Генерал Горин понял. Понял и оценил. Ситуация была патовая, и на ложь Андропова можно было ответить только своей ложью. Вот и взял грех на душу первый заместитель министра обороны Маршал Соколов Сергей Леонидович. На ложь Андропова он ответил своей ложью, потому что только так можно было сохранить операцию "Молот" в тайне. От всех — и в особенности от Андропова. Так вот почему Андропов вышел из кабинета в таком состоянии, того и гляди в больницу везти! Сущность Андропова уже ни у кого, тем более у таких осведомленных людей как Горин, Соколов, Ивашутин — никаких вопросов не вызывала.
Враг!
Но было наверное еще кое-что. Не могло не быть! Информацию Соколова должен был подтвердить начальник ГРУ, генерал армии Ивашутин. Потому что никак иначе, если не через Ивашутина информация об угрозе советским самолетам с десантом к Соколову попасть не могла.

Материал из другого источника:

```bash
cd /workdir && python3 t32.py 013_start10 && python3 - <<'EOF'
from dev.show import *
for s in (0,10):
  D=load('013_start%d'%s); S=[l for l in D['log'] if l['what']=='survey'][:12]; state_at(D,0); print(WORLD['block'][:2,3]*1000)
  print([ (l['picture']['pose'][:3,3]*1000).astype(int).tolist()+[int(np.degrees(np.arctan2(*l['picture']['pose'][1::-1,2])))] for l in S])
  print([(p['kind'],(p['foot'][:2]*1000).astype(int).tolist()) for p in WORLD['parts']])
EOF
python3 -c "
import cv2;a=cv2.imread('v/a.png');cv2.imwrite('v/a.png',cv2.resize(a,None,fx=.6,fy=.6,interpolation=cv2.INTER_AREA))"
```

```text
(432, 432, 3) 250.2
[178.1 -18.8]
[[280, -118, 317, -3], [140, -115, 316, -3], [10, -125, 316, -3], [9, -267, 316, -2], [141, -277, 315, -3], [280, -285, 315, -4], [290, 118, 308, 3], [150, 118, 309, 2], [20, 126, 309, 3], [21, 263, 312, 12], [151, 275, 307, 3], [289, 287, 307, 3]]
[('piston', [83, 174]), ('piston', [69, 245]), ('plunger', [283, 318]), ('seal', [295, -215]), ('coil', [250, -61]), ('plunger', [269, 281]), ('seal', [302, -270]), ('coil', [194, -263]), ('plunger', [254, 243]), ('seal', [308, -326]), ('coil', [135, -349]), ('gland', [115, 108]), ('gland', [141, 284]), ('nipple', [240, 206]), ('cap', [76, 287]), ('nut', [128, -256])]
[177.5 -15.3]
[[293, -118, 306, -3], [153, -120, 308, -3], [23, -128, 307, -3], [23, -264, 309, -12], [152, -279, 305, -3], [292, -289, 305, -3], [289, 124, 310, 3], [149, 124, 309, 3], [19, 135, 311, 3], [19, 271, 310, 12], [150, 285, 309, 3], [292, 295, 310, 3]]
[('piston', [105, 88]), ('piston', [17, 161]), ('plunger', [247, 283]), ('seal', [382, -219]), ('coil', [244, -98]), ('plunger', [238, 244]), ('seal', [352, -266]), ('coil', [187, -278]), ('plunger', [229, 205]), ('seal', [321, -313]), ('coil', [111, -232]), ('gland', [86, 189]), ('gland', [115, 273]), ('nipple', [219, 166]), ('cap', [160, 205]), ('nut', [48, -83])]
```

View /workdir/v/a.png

И Ивашутиин подтвердил! Подтвердил, даже зная что с этого момента становится врагом Андропова. Подтвердил, даже сам не зная чего и для чего, не будучи посвящен в суть стратегической операции "Молот". Подтвердил, поставив на кон свою репутацию и карьеру. В одну секунду забыв свои личные обиды — подтвердил.
Молчал Горин, молчал и Соколов. Потому что для таких ситуаций слов еще не придумали. Да и не нужны они были, слова то.
Машина приближалась к стеклянному зданию на самом краю Ходынского поля…
Москва, Кремль
10 сентября 1979 года— Рафик* Бабрак!
Пожилой, седой и очень уставший человек недовольно пошевелился в разложенном кресле, высвобождаясь из цепких объятий сна
— Рафик Бабрак…
Генеральный секретарь ЦК НДПА окончательно проснулся, открыл глаза, увидел склонившегося над ним адъютанта и помощника, старшего лейтенанта Касыма, одного из самых преданных лично Бабраку людей.
— Что?
— Рафик Бабрак, мы садимся. Объявили, чтобы мы все пристегнули ремни. Позвольте я вам помогу…
— Иди, садись на место. Я еще сам могу пристегнуться…
Тихо щелкнула застежка ремня, пристегивая генерального секретаря к креслу, он повернулся, всматриваясь в проплывающую в иллюминаторе желтую от колосьев землю. Он был здесь совсем недавно, в декабре семьдесят восьмого, тогда его самолет пролетал над заснеженными, унылыми, черно-белыми равнинами, а теперь они желтели, колосились несжатым еще хлебом. Русским хлебом. Это было ближнее Подмосковье, район близ аэропорта Внуково и их старый, подаренный Советским союзом Ил-18 шел на посадку…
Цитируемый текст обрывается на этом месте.